От «Паруса» до «Смерти поэта» проходят четыре с половиной года практически творческого бездействия. Положим, Лермонтов в это время учился на офицера, был увлечен светскими похождениями, пробовал свои силы в жанрах драмы и прозы, но только одно произведение довел до конца, а именно драму «Маскарад» (1835–1836), – видимо, соблазненный громким успехом «Пиковой дамы» Пушкина (все понтируют на тройку, семерку и туза).
Так что не «Пушкин и Лермонтов», а Лермонтов, который начинается со стихотворения на смерть Пушкина – «Смерть поэта». Стихи эти, которые, надеюсь, и до сих пор входят в школьную программу (в мое время их полагалось выучить наизусть), набело написаны Лермонтовым при свидетелях 28 января 1837 года, когда Пушкин еще был жив, – первая часть произведения, до стиха «А вы, надменные потомки…» То есть уже 28 января было сказано все, от «погиб поэт!» – до «и на устах его печать».
Сохранились свидетельства, что лермонтовский текст в его первоначальном виде был прочитан кем-то Николаю I и что император будто бы заметил: «Этот, чего доброго, заменит России Пушкина». (Получается, что первое «и» между именами Пушкина и Лермонтова прозвучало уже тогда…)
И только последние, обличительные шестнадцать строк (которые так любила советская власть) – о палачах «Свободы, Гения и Славы», «жадною толпой стоящих у трона», – были приписаны после, через несколько дней после похорон Пушкина.
Лермонтов стремительно входит в эту «ипостась» – наследника, не ученика. И общественное мнение разносит: вот он, преемник, продолжатель, наследник!
Один из современников вспоминал: «…Проникшее к нам тотчас же, как и всюду, тайком, в рукописи, стихотворение Лермонтова “На смерть Пушкина” глубоко взволновало нас, и мы читали и декламировали его с беспредельным жаром, в антрактах между классами.

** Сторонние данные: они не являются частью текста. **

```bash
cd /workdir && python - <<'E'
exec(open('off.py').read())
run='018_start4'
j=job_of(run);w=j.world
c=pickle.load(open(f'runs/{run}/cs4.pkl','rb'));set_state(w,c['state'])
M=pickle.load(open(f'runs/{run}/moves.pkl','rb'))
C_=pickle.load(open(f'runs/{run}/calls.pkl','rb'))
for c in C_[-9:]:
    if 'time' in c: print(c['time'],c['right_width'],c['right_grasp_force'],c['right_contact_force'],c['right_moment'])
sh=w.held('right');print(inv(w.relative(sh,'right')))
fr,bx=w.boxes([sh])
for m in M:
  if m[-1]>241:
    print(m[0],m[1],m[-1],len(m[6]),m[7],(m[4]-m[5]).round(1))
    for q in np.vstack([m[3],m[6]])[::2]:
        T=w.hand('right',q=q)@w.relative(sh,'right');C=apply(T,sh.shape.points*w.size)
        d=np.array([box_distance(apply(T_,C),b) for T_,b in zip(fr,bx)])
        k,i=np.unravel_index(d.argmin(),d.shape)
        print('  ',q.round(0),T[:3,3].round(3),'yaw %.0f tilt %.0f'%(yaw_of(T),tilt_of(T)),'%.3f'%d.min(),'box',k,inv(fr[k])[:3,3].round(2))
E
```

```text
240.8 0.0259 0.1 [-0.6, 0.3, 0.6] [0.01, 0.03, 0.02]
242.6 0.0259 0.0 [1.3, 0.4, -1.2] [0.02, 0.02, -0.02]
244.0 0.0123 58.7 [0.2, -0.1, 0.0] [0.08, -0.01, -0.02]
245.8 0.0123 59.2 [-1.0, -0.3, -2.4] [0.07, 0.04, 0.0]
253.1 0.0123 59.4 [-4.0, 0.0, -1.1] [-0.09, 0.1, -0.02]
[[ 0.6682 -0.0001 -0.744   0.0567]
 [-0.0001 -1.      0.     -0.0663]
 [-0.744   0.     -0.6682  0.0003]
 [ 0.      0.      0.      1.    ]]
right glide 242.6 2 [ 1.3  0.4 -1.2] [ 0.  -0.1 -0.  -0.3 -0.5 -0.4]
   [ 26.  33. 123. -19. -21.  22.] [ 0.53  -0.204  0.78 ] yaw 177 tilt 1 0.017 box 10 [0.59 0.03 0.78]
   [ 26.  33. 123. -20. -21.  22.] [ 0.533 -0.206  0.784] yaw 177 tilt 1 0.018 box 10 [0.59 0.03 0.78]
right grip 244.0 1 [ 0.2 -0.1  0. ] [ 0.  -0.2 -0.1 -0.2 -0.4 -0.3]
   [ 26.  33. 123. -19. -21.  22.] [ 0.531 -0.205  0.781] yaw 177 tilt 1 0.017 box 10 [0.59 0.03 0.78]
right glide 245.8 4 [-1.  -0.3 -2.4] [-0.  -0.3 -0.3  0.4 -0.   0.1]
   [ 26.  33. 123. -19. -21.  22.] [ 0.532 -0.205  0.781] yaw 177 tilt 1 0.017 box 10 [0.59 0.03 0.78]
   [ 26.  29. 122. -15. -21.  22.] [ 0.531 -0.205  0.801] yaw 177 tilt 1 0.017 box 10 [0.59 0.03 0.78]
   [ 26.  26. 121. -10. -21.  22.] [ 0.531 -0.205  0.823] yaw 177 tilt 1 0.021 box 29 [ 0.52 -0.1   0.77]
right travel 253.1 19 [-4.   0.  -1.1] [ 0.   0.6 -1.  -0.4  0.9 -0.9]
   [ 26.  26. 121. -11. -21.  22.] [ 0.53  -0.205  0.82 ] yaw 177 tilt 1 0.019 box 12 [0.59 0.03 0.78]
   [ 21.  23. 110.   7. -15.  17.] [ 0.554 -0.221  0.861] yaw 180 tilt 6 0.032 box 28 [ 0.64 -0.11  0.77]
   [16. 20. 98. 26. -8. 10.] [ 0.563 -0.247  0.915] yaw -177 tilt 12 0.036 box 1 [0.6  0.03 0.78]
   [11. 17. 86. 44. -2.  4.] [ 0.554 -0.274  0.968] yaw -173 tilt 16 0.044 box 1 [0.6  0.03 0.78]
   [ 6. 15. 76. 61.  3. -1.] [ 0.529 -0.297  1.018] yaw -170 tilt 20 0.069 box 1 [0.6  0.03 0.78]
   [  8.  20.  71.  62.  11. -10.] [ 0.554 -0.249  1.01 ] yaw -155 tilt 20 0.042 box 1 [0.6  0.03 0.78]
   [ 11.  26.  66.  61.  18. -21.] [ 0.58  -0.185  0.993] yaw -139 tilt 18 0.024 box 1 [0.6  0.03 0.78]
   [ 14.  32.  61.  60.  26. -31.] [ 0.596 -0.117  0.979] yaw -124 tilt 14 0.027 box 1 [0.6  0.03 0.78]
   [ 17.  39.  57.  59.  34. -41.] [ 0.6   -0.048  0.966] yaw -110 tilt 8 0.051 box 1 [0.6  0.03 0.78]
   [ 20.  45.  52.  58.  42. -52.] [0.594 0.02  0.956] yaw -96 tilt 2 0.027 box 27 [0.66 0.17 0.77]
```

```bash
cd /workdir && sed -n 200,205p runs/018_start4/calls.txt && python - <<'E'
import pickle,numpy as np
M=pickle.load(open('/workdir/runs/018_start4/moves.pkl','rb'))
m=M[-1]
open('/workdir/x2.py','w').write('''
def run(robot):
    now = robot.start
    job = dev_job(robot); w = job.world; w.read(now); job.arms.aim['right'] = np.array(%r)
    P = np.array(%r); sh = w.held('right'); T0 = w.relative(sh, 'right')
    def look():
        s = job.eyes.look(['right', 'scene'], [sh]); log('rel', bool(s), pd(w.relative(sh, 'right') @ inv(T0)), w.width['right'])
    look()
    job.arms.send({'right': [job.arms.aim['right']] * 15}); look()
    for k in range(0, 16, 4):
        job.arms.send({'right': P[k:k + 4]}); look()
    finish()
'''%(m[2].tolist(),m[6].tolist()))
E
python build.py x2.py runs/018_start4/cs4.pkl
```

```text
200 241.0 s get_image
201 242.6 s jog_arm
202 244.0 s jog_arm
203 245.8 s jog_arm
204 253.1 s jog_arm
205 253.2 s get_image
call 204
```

Хотя мы хорошенько и не знали, да и узнать-то не от кого было, про кого это речь шла в строфе: “А вы, толпою жадною стоящие у трона”, и т. д. [10] , но все-таки мы волновались, приходили на кого-то в глубокое негодование, пылали от всей души, наполненной геройским воодушевлением, готовые, пожалуй, на что угодно, – так нас подымала сила лермонтовских стихов, так заразителен был жар, пламеневший в этих стихах. Навряд ли когда-нибудь еще в России стихи производили такое громадное и повсеместное впечатление. Разве что лет за 20 перед тем “Горе от ума”».Да, это стихотворение сразу принесло Лермонтову славу – и сразу поставило его в положение гонимого. Что сам поэт прекрасно осознавал:
Не смейся над моей пророческой тоскою;
Я знал: удар судьбы меня не обойдет;
Я знал, что голова, любимая тобою,
С твоей груди на плаху перейдет;
Я говорил тебе: ни счастия, ни славы
Мне в мире не найти; – настанет час кровавый,
И я паду; и хитрая вражда
С улыбкой очернит мой недоцветший гений;
И я погибну без следа
Моих надежд, моих мучений;
Но я без страха жду довременный конец.
Давно пора мне мир увидеть новый;
Пускай толпа растопчет мой венец:
Венец певца, венец терновый!..
Пускай! я им не дорожил.
И на гауптвахте (спичкой, макая ее в вино и смазывая сажей, на промасленной бумаге из-под курицы, которую приносил ему денщик) он пишет уже совершенно лермонтовские стихи: «Когда волнуется желтеющая нива…», «Узник», «Молитва».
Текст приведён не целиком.